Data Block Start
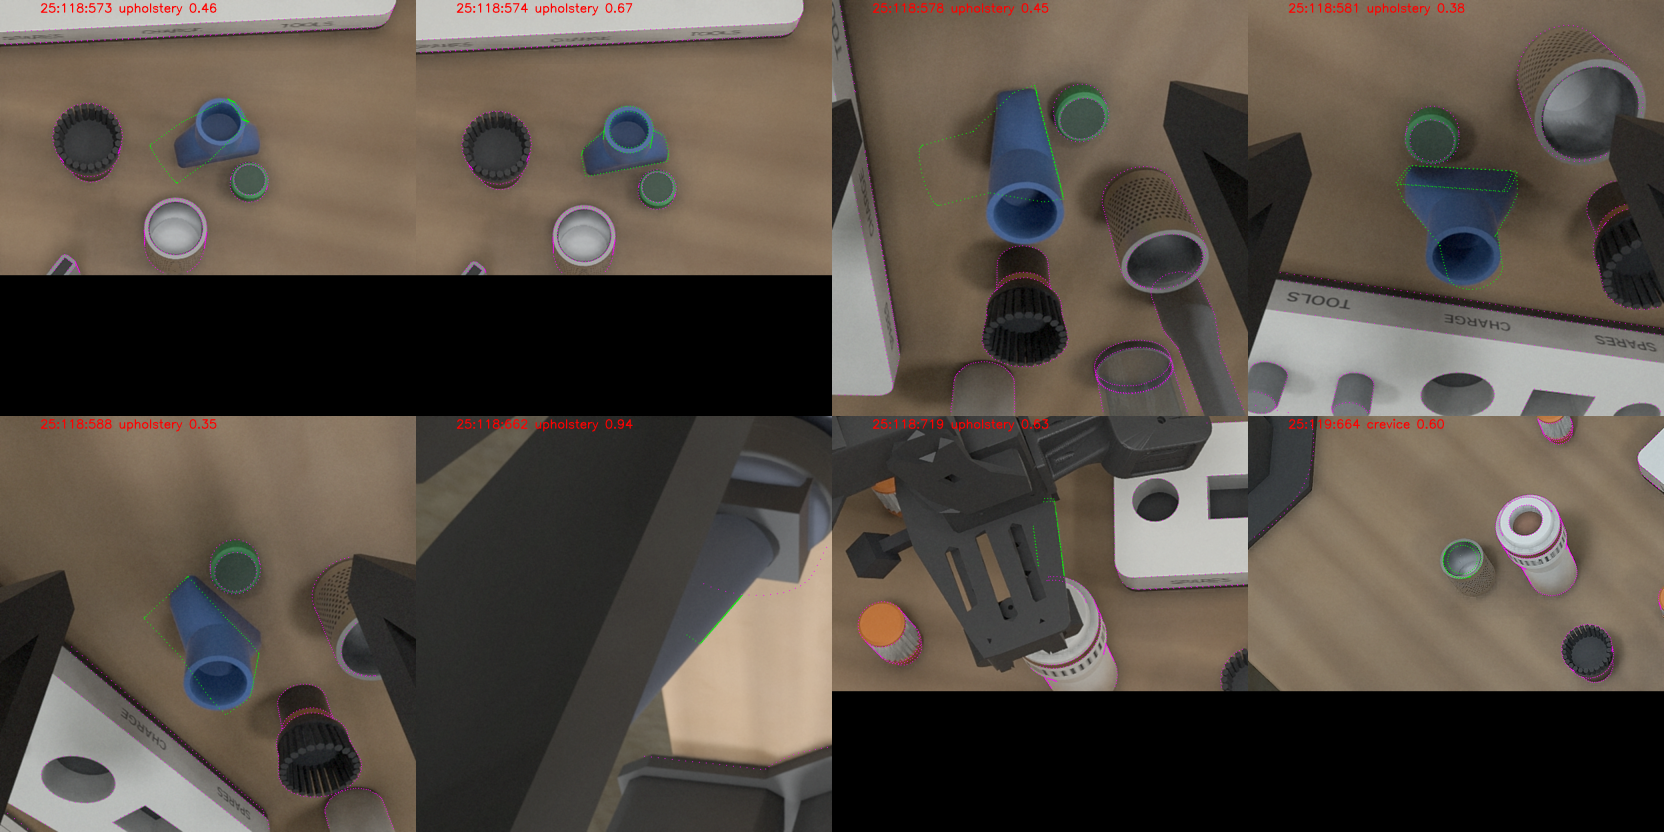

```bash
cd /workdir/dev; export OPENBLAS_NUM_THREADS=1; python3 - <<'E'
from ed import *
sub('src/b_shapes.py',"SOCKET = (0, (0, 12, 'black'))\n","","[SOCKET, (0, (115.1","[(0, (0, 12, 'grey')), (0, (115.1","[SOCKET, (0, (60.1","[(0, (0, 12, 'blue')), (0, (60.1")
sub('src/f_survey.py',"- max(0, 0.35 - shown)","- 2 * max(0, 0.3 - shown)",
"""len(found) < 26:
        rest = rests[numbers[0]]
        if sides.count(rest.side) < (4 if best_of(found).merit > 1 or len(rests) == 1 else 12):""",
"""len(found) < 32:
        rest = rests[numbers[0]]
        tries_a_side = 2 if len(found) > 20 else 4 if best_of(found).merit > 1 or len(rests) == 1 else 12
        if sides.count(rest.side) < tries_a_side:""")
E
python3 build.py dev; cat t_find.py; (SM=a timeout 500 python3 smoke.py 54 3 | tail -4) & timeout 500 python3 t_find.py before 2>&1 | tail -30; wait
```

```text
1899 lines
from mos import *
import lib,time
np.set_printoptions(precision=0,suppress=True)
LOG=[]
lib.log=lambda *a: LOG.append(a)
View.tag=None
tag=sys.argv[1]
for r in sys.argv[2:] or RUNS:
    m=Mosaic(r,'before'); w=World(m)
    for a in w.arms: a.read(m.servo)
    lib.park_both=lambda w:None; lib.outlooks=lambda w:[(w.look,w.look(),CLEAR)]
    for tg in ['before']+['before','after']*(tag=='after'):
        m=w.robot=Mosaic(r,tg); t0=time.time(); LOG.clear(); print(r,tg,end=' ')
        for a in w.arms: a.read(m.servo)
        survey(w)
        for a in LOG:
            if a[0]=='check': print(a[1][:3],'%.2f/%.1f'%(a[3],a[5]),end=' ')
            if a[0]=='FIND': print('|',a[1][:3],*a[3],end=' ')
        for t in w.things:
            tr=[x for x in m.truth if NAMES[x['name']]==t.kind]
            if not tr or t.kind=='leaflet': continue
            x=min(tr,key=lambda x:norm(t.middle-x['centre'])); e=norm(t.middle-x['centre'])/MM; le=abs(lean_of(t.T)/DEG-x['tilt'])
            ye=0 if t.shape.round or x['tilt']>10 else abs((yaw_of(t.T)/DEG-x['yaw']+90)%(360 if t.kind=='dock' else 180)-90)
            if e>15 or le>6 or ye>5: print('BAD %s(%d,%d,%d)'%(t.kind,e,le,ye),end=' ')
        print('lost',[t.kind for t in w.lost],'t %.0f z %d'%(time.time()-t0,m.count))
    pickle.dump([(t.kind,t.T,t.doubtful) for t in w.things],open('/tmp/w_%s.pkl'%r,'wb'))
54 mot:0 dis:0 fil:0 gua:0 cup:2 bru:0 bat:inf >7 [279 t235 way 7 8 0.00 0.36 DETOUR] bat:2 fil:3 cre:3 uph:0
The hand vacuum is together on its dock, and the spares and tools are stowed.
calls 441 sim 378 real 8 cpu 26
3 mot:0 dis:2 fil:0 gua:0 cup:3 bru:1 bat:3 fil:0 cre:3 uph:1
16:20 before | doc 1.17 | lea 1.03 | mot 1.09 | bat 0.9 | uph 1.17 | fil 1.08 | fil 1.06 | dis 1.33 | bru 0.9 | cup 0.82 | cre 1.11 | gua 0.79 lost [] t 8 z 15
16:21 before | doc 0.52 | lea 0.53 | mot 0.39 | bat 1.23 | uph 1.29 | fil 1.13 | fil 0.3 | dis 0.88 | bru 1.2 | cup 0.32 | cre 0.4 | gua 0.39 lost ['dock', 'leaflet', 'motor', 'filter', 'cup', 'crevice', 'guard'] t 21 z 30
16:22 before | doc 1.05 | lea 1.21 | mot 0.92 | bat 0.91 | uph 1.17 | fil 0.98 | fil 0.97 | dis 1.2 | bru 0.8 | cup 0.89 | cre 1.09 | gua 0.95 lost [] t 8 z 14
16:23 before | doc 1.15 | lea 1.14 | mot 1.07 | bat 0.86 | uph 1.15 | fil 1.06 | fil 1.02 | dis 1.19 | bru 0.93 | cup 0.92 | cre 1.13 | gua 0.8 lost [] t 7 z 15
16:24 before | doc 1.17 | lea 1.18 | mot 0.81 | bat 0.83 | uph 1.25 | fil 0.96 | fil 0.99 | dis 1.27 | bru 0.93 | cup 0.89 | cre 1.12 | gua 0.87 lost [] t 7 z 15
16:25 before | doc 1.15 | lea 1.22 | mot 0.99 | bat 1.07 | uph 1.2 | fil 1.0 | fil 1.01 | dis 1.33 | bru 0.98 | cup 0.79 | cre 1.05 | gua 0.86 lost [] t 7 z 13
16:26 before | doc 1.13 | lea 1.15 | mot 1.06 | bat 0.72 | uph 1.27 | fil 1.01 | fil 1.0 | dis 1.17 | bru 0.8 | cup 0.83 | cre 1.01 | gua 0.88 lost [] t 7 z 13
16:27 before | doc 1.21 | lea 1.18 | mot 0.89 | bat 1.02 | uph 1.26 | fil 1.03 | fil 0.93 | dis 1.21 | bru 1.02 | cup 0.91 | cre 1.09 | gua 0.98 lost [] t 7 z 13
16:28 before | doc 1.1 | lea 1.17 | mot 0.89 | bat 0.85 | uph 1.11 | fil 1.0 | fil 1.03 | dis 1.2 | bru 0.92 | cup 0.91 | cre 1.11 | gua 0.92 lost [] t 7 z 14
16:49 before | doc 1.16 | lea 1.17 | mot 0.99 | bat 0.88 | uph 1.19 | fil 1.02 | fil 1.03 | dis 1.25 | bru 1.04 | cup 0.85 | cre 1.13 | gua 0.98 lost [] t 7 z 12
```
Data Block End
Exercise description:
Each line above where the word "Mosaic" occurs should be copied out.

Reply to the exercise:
    m=Mosaic(r,'before'); w=World(m)
        m=w.robot=Mosaic(r,tg); t0=time.time(); LOG.clear(); print(r,tg,end=' ')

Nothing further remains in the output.